Урок истории был последним. Историк, Семен Иванович, встал и строго осмотрел класс, сейчас начнет жизни учить, заключила Алла. Всегда ко всем привязывается, критикует, можно подумать — сам идеальный. Посмотрел бы на себя: шея длинная, как у жирафа, нижняя челюсть, как у бульдога, волосы торчат, глазки малюсенькие. Почти старый, уже за пятьдесят, а в таком возрасте мужчины все плохо смотрятся.

— Сыроежкина, — обратился он к ней, — опять в окно смотрит, надо тебя вызвать и узнать твои глубокие знания. Учителя надо слушать, а не в окно глядеть.
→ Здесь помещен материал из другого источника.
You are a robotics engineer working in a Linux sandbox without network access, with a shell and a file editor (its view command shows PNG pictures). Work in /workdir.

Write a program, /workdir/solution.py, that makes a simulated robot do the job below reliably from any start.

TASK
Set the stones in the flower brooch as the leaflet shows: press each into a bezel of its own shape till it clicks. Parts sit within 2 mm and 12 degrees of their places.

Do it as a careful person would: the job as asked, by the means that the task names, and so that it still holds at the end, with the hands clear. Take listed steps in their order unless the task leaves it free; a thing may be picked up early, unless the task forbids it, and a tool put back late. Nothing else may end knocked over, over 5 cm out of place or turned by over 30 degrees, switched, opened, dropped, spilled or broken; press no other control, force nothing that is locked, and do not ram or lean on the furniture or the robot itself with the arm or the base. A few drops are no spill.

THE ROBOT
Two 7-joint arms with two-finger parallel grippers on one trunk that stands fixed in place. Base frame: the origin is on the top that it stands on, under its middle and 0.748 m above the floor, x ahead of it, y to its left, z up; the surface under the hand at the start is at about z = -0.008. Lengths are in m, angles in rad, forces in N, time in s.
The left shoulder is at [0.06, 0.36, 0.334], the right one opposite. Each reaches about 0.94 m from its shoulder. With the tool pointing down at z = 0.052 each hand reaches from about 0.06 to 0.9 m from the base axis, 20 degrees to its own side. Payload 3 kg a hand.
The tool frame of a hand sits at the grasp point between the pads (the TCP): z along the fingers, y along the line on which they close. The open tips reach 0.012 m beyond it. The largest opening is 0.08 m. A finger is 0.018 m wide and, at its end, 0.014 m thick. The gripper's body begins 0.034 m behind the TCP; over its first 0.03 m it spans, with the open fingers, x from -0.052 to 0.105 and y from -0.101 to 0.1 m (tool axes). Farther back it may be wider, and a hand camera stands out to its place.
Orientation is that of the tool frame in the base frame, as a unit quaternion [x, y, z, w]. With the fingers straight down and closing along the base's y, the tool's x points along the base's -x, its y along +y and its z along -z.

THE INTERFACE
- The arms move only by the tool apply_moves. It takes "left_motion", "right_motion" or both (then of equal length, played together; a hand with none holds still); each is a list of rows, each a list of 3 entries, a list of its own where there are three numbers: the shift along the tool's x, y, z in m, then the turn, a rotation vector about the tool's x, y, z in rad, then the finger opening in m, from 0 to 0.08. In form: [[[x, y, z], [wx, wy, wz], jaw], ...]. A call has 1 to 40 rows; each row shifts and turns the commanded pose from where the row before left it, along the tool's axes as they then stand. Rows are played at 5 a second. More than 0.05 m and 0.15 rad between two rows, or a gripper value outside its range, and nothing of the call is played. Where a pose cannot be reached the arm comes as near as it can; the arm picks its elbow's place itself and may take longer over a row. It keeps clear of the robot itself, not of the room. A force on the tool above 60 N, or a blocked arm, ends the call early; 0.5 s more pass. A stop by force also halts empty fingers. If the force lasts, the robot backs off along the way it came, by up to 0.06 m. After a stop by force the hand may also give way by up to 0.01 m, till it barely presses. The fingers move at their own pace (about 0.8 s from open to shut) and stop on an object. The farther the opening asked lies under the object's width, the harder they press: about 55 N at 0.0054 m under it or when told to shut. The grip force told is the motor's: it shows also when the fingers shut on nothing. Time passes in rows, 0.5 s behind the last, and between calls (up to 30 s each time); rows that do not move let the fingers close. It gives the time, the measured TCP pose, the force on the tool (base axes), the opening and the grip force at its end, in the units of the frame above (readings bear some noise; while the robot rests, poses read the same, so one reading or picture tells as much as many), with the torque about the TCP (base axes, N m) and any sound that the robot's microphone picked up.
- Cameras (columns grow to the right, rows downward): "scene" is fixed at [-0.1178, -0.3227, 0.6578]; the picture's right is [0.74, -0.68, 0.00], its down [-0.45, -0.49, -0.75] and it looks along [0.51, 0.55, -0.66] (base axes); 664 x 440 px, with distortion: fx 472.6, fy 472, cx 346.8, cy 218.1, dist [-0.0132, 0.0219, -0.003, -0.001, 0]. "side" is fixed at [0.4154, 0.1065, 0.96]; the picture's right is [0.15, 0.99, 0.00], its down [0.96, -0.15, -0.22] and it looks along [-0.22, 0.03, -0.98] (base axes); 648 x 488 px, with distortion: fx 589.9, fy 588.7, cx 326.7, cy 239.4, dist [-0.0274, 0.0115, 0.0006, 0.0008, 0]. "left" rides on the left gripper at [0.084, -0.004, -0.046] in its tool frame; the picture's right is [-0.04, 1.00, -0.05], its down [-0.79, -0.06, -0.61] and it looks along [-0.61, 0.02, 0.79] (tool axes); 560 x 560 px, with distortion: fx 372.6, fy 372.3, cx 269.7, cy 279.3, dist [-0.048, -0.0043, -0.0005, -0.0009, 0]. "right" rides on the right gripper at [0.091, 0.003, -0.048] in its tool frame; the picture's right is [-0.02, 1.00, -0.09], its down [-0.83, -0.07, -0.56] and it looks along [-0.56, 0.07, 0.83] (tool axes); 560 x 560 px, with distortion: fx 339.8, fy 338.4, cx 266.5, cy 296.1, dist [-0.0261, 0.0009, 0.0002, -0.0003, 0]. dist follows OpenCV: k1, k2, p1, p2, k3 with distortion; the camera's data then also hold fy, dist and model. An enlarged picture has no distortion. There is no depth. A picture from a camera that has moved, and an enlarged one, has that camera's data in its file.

— Я не гляжу, — робко ответила. — Вас слушаю.

— Что-то не видно. А из Стеклова получится великий художник, всегда рисует. Ты, наверное, и мой портрет нарисовал? — он подошел и стал смотреть на рисунок.

— Еще чего! — Стеклов закрыл рисунок рукой. — Зачем мне вас рисовать? Если хотите — нарисую.

— Неужели нарисуешь? — Семен Иванович усмехнулся. — Был бы рад.

— Надо попробовать, — смутился Стеклов и оробел, что согласился.

— А вот еще у нас сидит великий боец, Алексеев, — переключился на другого учащегося учитель. — То одного стукнет, то другого.

— А чего они задираются! — оправдался Алексеев. — Сами лезут.

— Ко мне не лезут, а к тебе все лезут. Тебе надо бороться со своей внутренней стихией, в тебе она бушует и покоя не дает.

— С какой еще стихией? — задумался Алексеев и заморгал. — Это как понять? Стихия — это буря, а я человек.

— Ты человек, как сказал классик — это звучит гордо. Но тебе надо заняться своим воспитанием. Ты не воспитан, грубишь, со всеми дерешься, а уж как ты учишься — лучше не говорить.

— Чего вы ко мне пристали: плохо учишься, грубишь. Нужна мне эта учеба, надоела.

— Вот-вот, учеба тебе не нужна, ничего тебе не нужно. Это и есть твоя стихия. Драться и ничего не делать.

— Какая еще стихия? Я понимаю, что это землетрясение. А я здесь при чем? — грубо возражал Алексеев.

— Я тебе и говорю, что надо обуздывать себя, учить историю, в которой много назидательного. Когда я учился, мы никогда не грубили учителям, потому что уважали. Мы были воспитанными, серьезными, не пререкались, как вы. Куда мы с такими, как вы, катимся? Подумать страшно! Учиться не хотят. Вместо того, чтобы объяснять новый материал, я переговариваюсь с Алексеевым.

— А вы не переговаривайтесь. Мы, может, тоже будем хорошо работать, и строить красивую жизнь, — вмешался Стеклов.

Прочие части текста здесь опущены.